While many countries around the world have probed escalating freight rate prices in recent months, Europe remains quiet, much to the chagrin of shippers.
In a joint letter sent to the Competition Directorate of the European Commission yesterday, the European Freight Forwarders Association (CLECAT) and the European Shippers’ Council (ESC) have informed the commission on issues arising from carriers’ ongoing practices. The two organisations claim liners have been violating existing contracts, creating unreasonable conditions concerning the acceptance of bookings and unilaterally setting of rates far in excess of those agreed in contracts.
The associations will meet the commission in the coming days, they said in a joint release yesterday, “to further demonstrate the damage carriers’ behaviour is causing to trade growth at a time of economic recession”.
In the last 10 weeks of 2020, box freight rates from Asia to Europe nearly quadrupled to in excess of $4,000 per teu.
Similar freight rate price spurts have seen authorities in Beijing, Seoul, Washington DC and elsewhere step in, summoning liner executives for discussions in recent months, while Europe has stayed away from entering the fray.

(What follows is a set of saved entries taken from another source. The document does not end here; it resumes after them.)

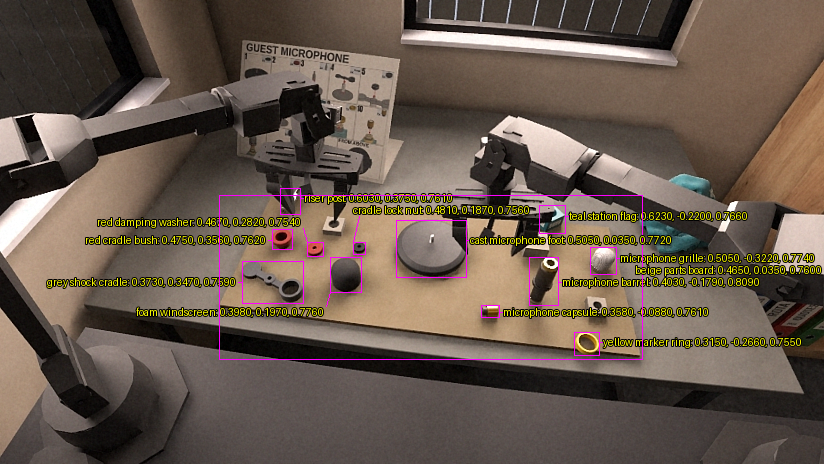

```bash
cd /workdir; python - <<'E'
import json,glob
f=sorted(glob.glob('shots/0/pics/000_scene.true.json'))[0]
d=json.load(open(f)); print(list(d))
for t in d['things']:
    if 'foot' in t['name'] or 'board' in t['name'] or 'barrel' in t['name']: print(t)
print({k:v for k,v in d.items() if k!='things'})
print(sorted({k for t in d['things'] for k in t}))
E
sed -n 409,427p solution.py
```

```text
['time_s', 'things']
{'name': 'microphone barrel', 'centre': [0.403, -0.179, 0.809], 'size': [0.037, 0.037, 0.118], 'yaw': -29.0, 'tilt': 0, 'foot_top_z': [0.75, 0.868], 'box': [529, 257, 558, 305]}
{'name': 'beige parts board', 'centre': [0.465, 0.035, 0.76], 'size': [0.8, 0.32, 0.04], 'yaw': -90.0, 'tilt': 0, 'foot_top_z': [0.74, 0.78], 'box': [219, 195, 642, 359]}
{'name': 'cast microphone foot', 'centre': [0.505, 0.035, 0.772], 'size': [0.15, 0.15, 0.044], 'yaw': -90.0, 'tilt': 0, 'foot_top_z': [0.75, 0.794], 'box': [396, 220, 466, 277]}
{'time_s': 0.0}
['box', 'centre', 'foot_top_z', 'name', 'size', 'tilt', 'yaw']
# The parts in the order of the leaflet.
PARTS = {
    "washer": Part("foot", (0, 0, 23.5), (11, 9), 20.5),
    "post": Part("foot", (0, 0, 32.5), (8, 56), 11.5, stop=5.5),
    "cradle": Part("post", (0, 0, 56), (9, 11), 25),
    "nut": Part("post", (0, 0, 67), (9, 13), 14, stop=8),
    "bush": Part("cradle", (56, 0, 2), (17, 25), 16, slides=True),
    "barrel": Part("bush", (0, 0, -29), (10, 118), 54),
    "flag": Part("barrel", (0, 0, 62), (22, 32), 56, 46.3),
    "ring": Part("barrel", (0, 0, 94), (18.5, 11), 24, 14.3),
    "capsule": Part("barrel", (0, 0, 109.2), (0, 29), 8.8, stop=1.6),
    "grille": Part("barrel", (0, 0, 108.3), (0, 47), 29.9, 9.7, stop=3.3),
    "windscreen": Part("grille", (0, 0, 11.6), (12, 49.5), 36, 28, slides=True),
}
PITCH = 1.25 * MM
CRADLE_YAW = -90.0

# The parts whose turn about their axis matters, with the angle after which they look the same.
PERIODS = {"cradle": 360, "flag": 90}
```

“Carriers have been reserving for themselves the ability to change rates whenever they see fit notwithstanding the specific rates and charges agreed. Carriers are continuing to top their rates with surcharges, general rate increases, etc. Similarly, shippers and forwarders are being confronted with refused bookings and rolled cargo if carriers deem it more profitable to accept higher rated cargo for a particular sailing. Unacceptable practices also include imposing an extra fee as a price for accepting cargo at a new tariff charge, simply refusing to accept bookings at all for customers, forcing a customer with contract rates to move it to spot rates at much higher price,” the two European associations claimed yesterday.
The two bodies suggest that the current shortage of empty containers came about because of the unprecedented number of blank sailings, up to 30% on some trades, combined with the lack of reliability with 2020 closing out with just one in two ships arriving on time.
Facing plenty of criticism, the World Shipping Council, liner shipping’s chief lobby group, said last month the extraordinary situation seen in the ocean liner space was beyond anyone’s capabilities.
In a release entitled ‘Assessing the COVID Cargo Crunch’, the Washington DC-based group stated: “No one could have planned for the type of surges that are stressing the container transportation network today, because the demand swings are unlike anything ever seen.”
Facing criticism for not being able to supply enough containers to exporters, the lobby group countered: “Now is not the time to introduce dramatic change to the systems or processes. The challenge for all parties is to find ways to make the current system work better. This requires constant communication between service providers and shippers, and ocean carriers recognize the part they must play in that. It also means avoiding practices that only make the situation worse, such as making phantom bookings or skipping terminal appointments or holding on to loaded containers as a storage solution. The system will return to better equilibrium, and we must collectively do a better job of managing it through the crunch period.”
Commenting on the claims made by the European shipper and freight bodies, Lars Jensen from SeaIntelligence Consulting, suggested via LinkedIn today that unenforceability of contracts issue needs resolving.
“It is a problem which haunts shippers in tight markets as we see now, and haunts carriers in weak markets. It would seem the development of a better, two-way enforceable, contract structure would be a useful path forward,” Jensen wrote, suggesting something such as what the New York Shipping Exchange offers could work.